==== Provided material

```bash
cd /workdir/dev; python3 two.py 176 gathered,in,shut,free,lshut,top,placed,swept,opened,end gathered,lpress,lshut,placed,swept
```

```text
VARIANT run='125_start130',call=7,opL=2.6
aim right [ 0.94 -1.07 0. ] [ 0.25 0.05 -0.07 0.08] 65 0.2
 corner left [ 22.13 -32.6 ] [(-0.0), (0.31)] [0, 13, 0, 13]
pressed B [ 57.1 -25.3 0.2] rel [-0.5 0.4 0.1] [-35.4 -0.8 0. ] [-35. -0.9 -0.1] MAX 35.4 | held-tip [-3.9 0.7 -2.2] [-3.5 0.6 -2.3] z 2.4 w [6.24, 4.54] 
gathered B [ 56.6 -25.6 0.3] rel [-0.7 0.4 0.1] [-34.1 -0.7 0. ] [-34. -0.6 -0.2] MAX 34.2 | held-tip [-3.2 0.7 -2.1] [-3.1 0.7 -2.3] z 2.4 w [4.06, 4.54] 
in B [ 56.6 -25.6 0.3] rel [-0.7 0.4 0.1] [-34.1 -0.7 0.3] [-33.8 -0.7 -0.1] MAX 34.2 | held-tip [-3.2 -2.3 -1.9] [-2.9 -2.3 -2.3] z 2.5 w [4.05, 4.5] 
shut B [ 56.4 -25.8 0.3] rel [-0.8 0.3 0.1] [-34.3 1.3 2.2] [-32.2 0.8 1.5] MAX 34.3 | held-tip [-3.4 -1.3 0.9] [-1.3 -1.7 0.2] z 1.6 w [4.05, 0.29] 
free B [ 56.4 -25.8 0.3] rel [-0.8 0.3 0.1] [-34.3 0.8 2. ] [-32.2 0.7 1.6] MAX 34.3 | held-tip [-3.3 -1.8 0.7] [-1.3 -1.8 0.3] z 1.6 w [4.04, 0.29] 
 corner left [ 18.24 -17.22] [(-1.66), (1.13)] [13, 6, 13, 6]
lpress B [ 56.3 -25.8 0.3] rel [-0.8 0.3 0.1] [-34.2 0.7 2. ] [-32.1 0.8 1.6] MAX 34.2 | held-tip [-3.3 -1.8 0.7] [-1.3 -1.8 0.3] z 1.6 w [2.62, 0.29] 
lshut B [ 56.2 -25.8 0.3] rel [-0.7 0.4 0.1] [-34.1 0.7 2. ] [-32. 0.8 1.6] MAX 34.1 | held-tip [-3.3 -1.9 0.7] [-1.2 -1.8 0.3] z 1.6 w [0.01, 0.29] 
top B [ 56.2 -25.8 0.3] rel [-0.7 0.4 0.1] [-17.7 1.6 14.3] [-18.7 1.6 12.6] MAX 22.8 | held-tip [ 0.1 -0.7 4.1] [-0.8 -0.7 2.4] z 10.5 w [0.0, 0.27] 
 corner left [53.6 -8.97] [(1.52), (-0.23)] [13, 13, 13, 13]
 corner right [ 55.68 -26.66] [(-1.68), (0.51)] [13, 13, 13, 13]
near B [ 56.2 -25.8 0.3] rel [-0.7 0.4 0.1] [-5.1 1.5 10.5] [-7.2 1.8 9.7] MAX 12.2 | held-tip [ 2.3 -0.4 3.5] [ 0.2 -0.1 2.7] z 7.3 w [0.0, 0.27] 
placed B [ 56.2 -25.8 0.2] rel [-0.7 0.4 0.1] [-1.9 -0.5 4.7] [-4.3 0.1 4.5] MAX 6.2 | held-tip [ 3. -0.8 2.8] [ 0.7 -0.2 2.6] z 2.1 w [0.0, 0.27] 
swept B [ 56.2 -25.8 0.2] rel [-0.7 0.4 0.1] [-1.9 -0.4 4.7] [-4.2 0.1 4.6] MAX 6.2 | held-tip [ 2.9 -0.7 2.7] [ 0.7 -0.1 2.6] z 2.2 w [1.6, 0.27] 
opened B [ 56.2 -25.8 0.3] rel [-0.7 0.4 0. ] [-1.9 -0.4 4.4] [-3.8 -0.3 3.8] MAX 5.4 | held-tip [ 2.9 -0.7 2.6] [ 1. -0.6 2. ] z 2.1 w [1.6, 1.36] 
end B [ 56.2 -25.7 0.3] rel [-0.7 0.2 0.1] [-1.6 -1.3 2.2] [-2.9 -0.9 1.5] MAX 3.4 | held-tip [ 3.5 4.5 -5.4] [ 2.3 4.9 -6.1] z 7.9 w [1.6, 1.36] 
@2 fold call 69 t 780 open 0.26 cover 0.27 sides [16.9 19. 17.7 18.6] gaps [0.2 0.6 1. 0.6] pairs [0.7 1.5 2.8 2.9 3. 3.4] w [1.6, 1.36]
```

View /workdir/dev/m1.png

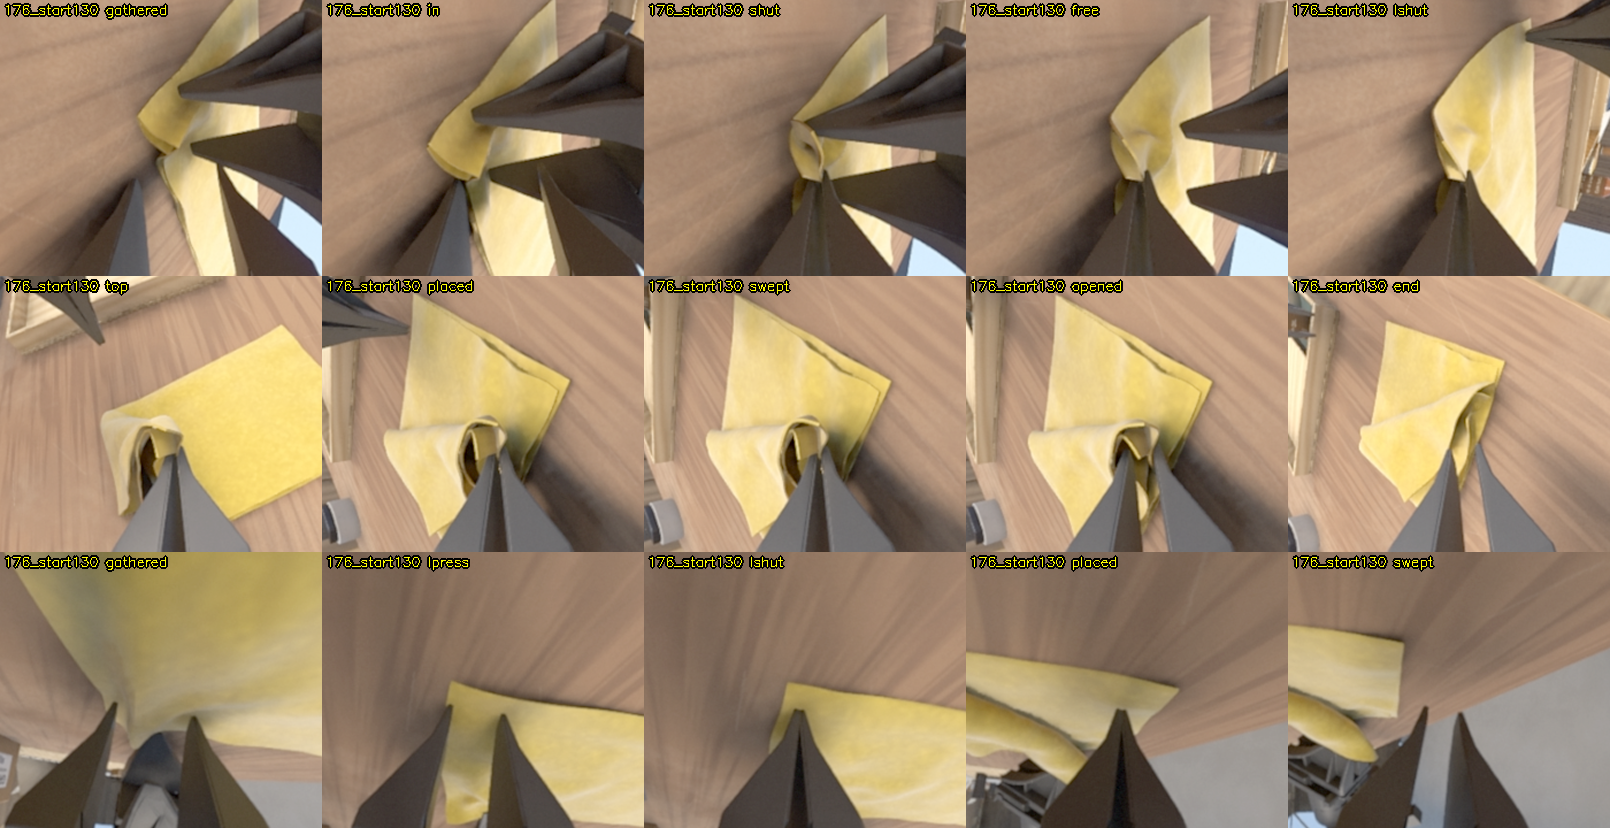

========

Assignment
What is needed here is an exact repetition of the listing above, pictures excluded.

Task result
```bash
cd /workdir/dev; python3 two.py 176 gathered,in,shut,free,lshut,top,placed,swept,opened,end gathered,lpress,lshut,placed,swept
```

```text
VARIANT run='125_start130',call=7,opL=2.6
aim right [ 0.94 -1.07 0. ] [ 0.25 0.05 -0.07 0.08] 65 0.2
 corner left [ 22.13 -32.6 ] [(-0.0), (0.31)] [0, 13, 0, 13]
pressed B [ 57.1 -25.3 0.2] rel [-0.5 0.4 0.1] [-35.4 -0.8 0. ] [-35. -0.9 -0.1] MAX 35.4 | held-tip [-3.9 0.7 -2.2] [-3.5 0.6 -2.3] z 2.4 w [6.24, 4.54] 
gathered B [ 56.6 -25.6 0.3] rel [-0.7 0.4 0.1] [-34.1 -0.7 0. ] [-34. -0.6 -0.2] MAX 34.2 | held-tip [-3.2 0.7 -2.1] [-3.1 0.7 -2.3] z 2.4 w [4.06, 4.54] 
in B [ 56.6 -25.6 0.3] rel [-0.7 0.4 0.1] [-34.1 -0.7 0.3] [-33.8 -0.7 -0.1] MAX 34.2 | held-tip [-3.2 -2.3 -1.9] [-2.9 -2.3 -2.3] z 2.5 w [4.05, 4.5] 
shut B [ 56.4 -25.8 0.3] rel [-0.8 0.3 0.1] [-34.3 1.3 2.2] [-32.2 0.8 1.5] MAX 34.3 | held-tip [-3.4 -1.3 0.9] [-1.3 -1.7 0.2] z 1.6 w [4.05, 0.29] 
free B [ 56.4 -25.8 0.3] rel [-0.8 0.3 0.1] [-34.3 0.8 2. ] [-32.2 0.7 1.6] MAX 34.3 | held-tip [-3.3 -1.8 0.7] [-1.3 -1.8 0.3] z 1.6 w [4.04, 0.29] 
 corner left [ 18.24 -17.22] [(-1.66), (1.13)] [13, 6, 13, 6]
lpress B [ 56.3 -25.8 0.3] rel [-0.8 0.3 0.1] [-34.2 0.7 2. ] [-32.1 0.8 1.6] MAX 34.2 | held-tip [-3.3 -1.8 0.7] [-1.3 -1.8 0.3] z 1.6 w [2.62, 0.29] 
lshut B [ 56.2 -25.8 0.3] rel [-0.7 0.4 0.1] [-34.1 0.7 2. ] [-32. 0.8 1.6] MAX 34.1 | held-tip [-3.3 -1.9 0.7] [-1.2 -1.8 0.3] z 1.6 w [0.01, 0.29] 
top B [ 56.2 -25.8 0.3] rel [-0.7 0.4 0.1] [-17.7 1.6 14.3] [-18.7 1.6 12.6] MAX 22.8 | held-tip [ 0.1 -0.7 4.1] [-0.8 -0.7 2.4] z 10.5 w [0.0, 0.27] 
 corner left [53.6 -8.97] [(1.52), (-0.23)] [13, 13, 13, 13]
 corner right [ 55.68 -26.66] [(-1.68), (0.51)] [13, 13, 13, 13]
near B [ 56.2 -25.8 0.3] rel [-0.7 0.4 0.1] [-5.1 1.5 10.5] [-7.2 1.8 9.7] MAX 12.2 | held-tip [ 2.3 -0.4 3.5] [ 0.2 -0.1 2.7] z 7.3 w [0.0, 0.27] 
placed B [ 56.2 -25.8 0.2] rel [-0.7 0.4 0.1] [-1.9 -0.5 4.7] [-4.3 0.1 4.5] MAX 6.2 | held-tip [ 3. -0.8 2.8] [ 0.7 -0.2 2.6] z 2.1 w [0.0, 0.27] 
swept B [ 56.2 -25.8 0.2] rel [-0.7 0.4 0.1] [-1.9 -0.4 4.7] [-4.2 0.1 4.6] MAX 6.2 | held-tip [ 2.9 -0.7 2.7] [ 0.7 -0.1 2.6] z 2.2 w [1.6, 0.27] 
opened B [ 56.2 -25.8 0.3] rel [-0.7 0.4 0. ] [-1.9 -0.4 4.4] [-3.8 -0.3 3.8] MAX 5.4 | held-tip [ 2.9 -0.7 2.6] [ 1. -0.6 2. ] z 2.1 w [1.6, 1.36] 
end B [ 56.2 -25.7 0.3] rel [-0.7 0.2 0.1] [-1.6 -1.3 2.2] [-2.9 -0.9 1.5] MAX 3.4 | held-tip [ 3.5 4.5 -5.4] [ 2.3 4.9 -6.1] z 7.9 w [1.6, 1.36] 
@2 fold call 69 t 780 open 0.26 cover 0.27 sides [16.9 19. 17.7 18.6] gaps [0.2 0.6 1. 0.6] pairs [0.7 1.5 2.8 2.9 3. 3.4] w [1.6, 1.36]
```

View /workdir/dev/m1.png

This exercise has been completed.